Сына Ахматовой арестовали в Фонтанном доме, в той квартире, где он был прописан и где у него была собственная комната. В марте 1952 года владелец дома, Институт Арктики — вероятно, по подсказке спецслужб, — буквально выжил из этой квартиры семью Пуниных вместе с Ахматовой, предоставив им квартиру меньшей площади на улице Красной Конницы. Правда, в 1955 году Ахматова как член Литфонда получила небольшой домик в Комарове, под Ленинградом; домик этот она — из-за его жалкого состояния — величала Будкой. Вернувшись из лагеря, Лев не получил автоматически прописку в квартире Пуниных; Ахматова смогла предложить ему только Комарово. Он с возмущением отверг это предложение — и с тех пор обитал у друзей, у знакомых, чувствуя себя бездомным, уверенный, что мать его оттолкнула.
Лев Гумилев еще в письмах Эмме Герштейн из лагеря жаловался, что Ахматова слишком мало заботится о нем и о его освобождении. Отзвук этих упреков, иногда очень резких, мы услышим даже в 1989 году, когда Гумилев в одном интервью сказал о матери: «На самом деле заявления о моем освобождении она не подавала, следовательно, никаких хлопот реальных и быть не могло. Когда я вернулся из Омского лагеря, я спросил, почему же она не подала заявления? На это она ответить мне не смогла, хотя она и училась на Высших женских юридических курсах в Киеве в 1910 году. Мама не усвоила того, что любое дело должно начинаться с подачи заявления, или, как говорили раньше, прошения».
Показать полную несостоятельность таких рассуждений, наверное, проще всего. Предположение, будто женские юридические курсы, законченные в 1910 году, способны в 1949-м или 1954 году обеспечить достаточную подготовленность в противостоянии режиму, попирающему всякую законность, — это, по всей очевидности, чистая фантасмагория, способная родиться лишь в голове человека, которого преследовали и мучили в течение десятилетий. Едва ли заявления Ахматовой помогли бы Гумилеву в лагере; ему скорее не хватало — не в лагере, а всю жизнь — той будничной заботы, в которой нуждаются самые обычные дети самых обычных родителей. В разрыве, который произошел между Ахматовой и ее сыном в конце 50-х годов, сказались, видимо, и эмоциональные травмы, перенесенные Львом в детстве, когда он, оставшись без отца, вынужден был жить в Бежецке, у деда с бабкой.
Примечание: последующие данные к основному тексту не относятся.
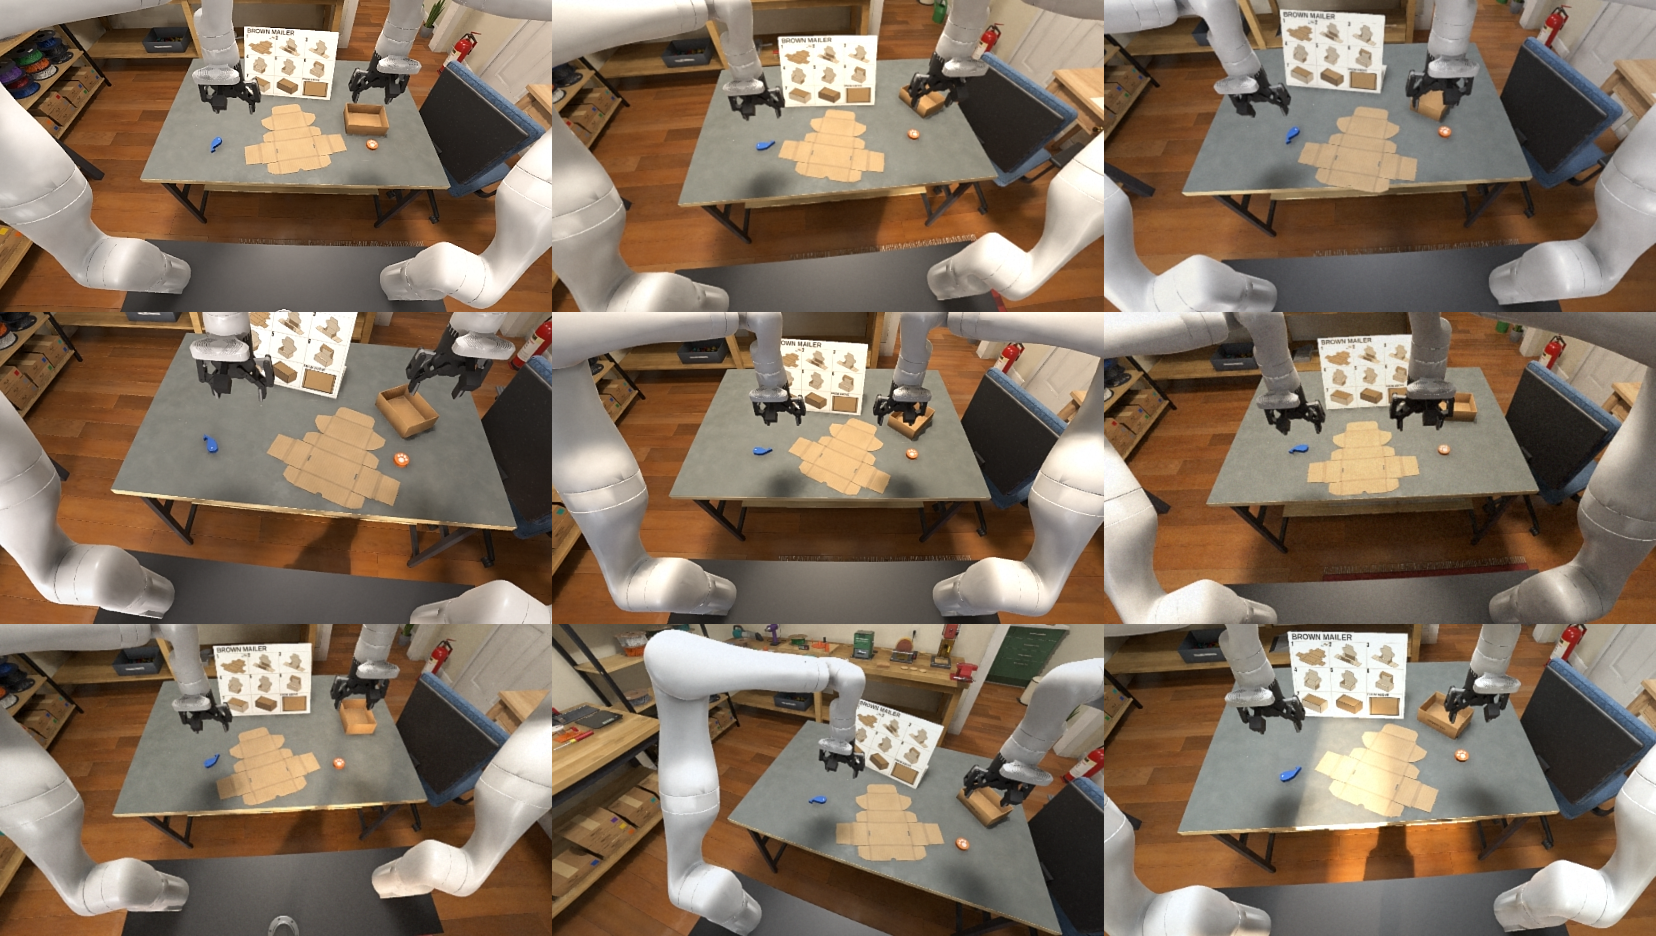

Лев Гумилев, талантливый сын гениальной матери, рос в тени расстрелянного отца; тринадцать лет самого плодотворного периода своей жизни он провел за колючей проволокой. Любого из этих обстоятельств уже само по себе было бы достаточно, чтобы искалечить душу. И все же самую роковую роль в его жизни сыграло, видимо, то, что его (если не считать, конечно, «первородного греха»: в 1934 году он в узком кругу друзей прочитал вслух сатирическое стихотворение Осипа Мандельштама о Сталине) лишили возможности распоряжаться своей жизнью. То, что он был сыном таких родителей, с самой ранней молодости тяготело над ним как вызов, от которого нельзя уклониться.
«Мать неоднократно говорила мне, что, если я хочу быть ее сыном до конца, я должен быть прежде всего сыном отца».
В ходе допросов Лев Гумилев сломался и затем подписывал все протоколы, которые перед ним клали, — как и большинство жертв массового террора, за исключением отдельных, очень немногих героев. Среди прочего Гумилеву пришлось давать на Лубянке показания и против Исайи Берлина. Об этом рассказывает Эмма Герштейн:
«Вероятно, я удивлю сэра Исайю Берлина, если сообщу, что Леву очень жестко допрашивали о визите заморского дипломата к его матушке. В первые дни после возвращения, когда все в его сознании ходило ходуном, Лева не мог связно рассказывать о всем перенесенном за эти годы. Тем больше веры вызывали слова, вырывающиеся у него бесконтрольно. Так, например, его мучило, что он отозвался пренебрежительно об Анне Андреевне в связи с вопросом о злополучном визите: „Мама стала жертвой своего тщеславия“ <…> Однажды Лев невольно вспомнил, как следователь, схватив его за волосы, бил головой о крепкую стену Лефортовской тюрьмы, требуя его признания о шпионской деятельности Ахматовой в пользу Англии».
Немудрено, что Гумилев после возвращения терзался тяжкими угрызениями совести — хотя вреда он никому, кроме себя, не причинил. Но и у матери совесть не была совершенно спокойна. Переживая все, что произошло с ней после 1917 года, как «заслуженный удел» («здесь я зарабатываю постановление»; или «но мы с ним такое заслужим»), героический трагизм которого обеспечивал ей хотя бы моральное удовлетворение, она в то же время всю жизнь мучилась необходимостью найти, пускай только для себя, оправдания далеко не героическому поведению сына в лагере.